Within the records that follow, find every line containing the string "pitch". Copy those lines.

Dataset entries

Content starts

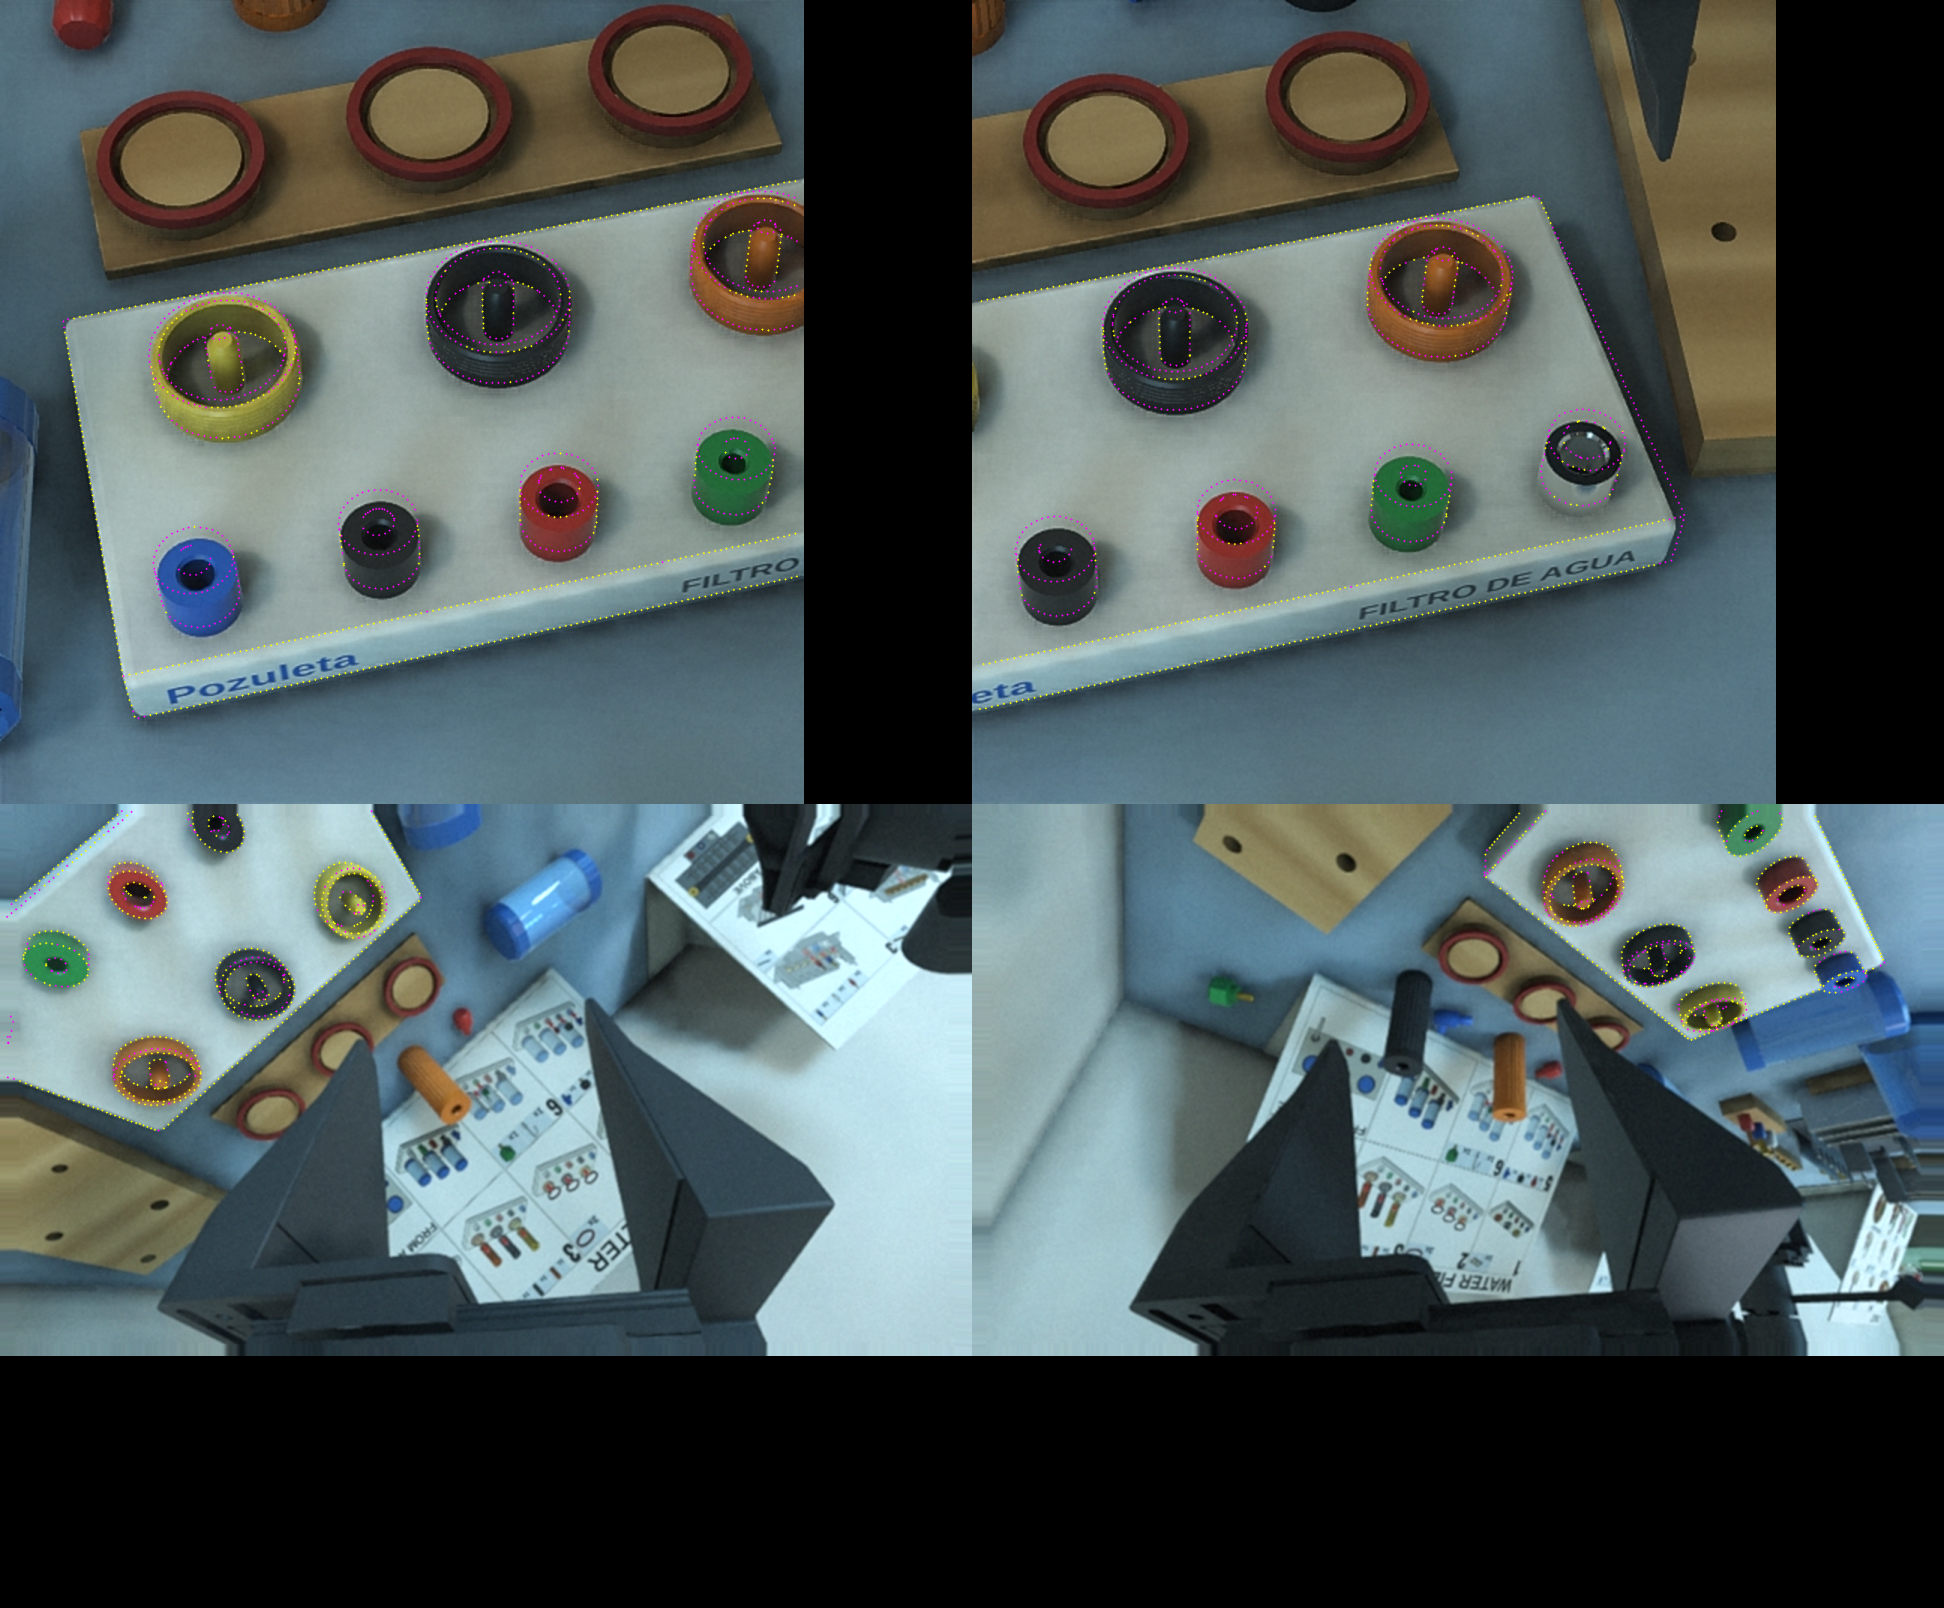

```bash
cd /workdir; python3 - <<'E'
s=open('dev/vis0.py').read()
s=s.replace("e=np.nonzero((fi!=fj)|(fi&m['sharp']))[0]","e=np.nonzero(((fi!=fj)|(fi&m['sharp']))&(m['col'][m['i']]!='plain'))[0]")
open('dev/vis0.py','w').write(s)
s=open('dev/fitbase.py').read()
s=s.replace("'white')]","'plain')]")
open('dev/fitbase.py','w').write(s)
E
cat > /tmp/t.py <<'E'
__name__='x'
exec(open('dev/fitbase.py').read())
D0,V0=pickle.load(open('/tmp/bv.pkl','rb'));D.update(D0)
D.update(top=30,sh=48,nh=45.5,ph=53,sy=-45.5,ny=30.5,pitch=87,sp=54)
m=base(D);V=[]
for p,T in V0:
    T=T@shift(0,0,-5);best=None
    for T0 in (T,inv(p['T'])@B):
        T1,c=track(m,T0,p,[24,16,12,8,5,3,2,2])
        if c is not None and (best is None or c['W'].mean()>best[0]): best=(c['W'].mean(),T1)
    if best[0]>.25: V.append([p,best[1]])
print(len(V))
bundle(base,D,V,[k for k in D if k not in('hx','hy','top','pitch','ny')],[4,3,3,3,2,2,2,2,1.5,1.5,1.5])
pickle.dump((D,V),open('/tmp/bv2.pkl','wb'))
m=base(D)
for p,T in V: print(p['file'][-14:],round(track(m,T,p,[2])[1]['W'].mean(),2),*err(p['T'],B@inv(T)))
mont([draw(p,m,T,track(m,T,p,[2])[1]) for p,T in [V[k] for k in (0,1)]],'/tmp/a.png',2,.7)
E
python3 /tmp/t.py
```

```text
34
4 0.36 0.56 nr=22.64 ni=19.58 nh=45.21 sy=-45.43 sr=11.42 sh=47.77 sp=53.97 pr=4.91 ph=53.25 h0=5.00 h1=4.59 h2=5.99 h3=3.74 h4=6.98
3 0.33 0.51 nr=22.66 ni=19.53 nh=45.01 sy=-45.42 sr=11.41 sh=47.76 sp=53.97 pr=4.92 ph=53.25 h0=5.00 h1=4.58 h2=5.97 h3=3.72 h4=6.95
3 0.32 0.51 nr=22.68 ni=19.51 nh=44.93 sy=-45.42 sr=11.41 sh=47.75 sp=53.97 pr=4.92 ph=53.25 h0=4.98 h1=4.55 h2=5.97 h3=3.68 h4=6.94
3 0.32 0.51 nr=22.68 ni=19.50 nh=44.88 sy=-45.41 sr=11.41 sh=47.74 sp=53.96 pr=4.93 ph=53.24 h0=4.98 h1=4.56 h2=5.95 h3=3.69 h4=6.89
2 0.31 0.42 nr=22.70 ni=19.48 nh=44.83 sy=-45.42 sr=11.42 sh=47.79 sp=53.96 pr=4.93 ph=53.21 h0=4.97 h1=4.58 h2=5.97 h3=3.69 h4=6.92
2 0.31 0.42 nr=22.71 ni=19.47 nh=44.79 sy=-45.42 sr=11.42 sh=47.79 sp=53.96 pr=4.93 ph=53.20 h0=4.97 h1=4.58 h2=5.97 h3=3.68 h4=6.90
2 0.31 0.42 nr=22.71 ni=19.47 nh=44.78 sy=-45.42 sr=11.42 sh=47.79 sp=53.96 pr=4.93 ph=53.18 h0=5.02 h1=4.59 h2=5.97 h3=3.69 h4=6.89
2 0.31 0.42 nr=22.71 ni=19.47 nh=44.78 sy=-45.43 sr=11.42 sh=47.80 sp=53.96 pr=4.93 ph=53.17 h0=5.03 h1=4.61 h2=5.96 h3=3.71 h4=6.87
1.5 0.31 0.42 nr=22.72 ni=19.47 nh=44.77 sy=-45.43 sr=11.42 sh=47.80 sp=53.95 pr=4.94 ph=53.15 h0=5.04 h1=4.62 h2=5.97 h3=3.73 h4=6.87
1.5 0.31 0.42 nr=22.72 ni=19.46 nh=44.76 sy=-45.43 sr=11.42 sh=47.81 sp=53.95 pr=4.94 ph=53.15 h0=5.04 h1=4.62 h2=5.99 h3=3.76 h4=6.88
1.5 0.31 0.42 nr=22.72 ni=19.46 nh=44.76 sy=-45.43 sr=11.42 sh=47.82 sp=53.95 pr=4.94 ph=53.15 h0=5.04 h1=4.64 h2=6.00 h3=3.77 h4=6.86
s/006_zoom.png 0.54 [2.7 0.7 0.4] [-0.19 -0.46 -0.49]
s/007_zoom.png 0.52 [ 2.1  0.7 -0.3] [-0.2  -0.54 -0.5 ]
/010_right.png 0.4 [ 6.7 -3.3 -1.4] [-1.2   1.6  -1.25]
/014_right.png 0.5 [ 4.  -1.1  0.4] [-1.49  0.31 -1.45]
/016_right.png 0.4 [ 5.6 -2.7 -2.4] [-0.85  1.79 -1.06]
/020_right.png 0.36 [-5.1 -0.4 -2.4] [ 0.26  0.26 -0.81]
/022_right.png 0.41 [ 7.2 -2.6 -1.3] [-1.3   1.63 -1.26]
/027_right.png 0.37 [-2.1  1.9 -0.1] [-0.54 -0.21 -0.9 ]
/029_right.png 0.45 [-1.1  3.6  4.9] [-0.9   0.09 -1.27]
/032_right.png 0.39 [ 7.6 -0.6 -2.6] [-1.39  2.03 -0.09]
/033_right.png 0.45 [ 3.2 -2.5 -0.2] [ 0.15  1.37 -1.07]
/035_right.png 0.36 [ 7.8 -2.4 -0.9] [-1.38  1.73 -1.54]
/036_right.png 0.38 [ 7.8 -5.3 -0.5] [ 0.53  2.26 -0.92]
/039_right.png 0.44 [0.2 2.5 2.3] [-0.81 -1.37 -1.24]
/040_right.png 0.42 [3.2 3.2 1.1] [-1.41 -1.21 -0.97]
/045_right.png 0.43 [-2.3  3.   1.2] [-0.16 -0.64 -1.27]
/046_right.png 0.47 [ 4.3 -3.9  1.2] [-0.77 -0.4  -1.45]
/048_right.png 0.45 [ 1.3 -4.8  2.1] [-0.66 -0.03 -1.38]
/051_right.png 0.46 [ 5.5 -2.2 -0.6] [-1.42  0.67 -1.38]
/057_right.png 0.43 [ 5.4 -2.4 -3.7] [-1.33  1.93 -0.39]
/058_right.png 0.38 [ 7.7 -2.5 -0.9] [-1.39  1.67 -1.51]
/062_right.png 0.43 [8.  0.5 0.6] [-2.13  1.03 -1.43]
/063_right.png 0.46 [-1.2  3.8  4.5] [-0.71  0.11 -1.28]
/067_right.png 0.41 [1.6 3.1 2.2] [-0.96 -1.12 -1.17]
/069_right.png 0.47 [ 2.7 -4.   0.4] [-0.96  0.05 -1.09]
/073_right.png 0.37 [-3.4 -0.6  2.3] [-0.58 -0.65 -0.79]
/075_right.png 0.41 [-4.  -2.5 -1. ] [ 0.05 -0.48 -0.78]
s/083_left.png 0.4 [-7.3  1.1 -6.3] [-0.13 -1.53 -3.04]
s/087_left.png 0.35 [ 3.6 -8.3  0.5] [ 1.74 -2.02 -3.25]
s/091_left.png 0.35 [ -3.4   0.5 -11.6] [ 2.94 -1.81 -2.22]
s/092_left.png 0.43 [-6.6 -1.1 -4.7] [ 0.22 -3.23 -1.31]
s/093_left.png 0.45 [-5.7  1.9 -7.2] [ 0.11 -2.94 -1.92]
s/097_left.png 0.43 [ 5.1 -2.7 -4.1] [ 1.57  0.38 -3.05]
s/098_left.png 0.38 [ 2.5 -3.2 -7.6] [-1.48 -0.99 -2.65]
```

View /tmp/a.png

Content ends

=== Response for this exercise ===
D.update(top=30,sh=48,nh=45.5,ph=53,sy=-45.5,ny=30.5,pitch=87,sp=54)
bundle(base,D,V,[k for k in D if k not in('hx','hy','top','pitch','ny')],[4,3,3,3,2,2,2,2,1.5,1.5,1.5])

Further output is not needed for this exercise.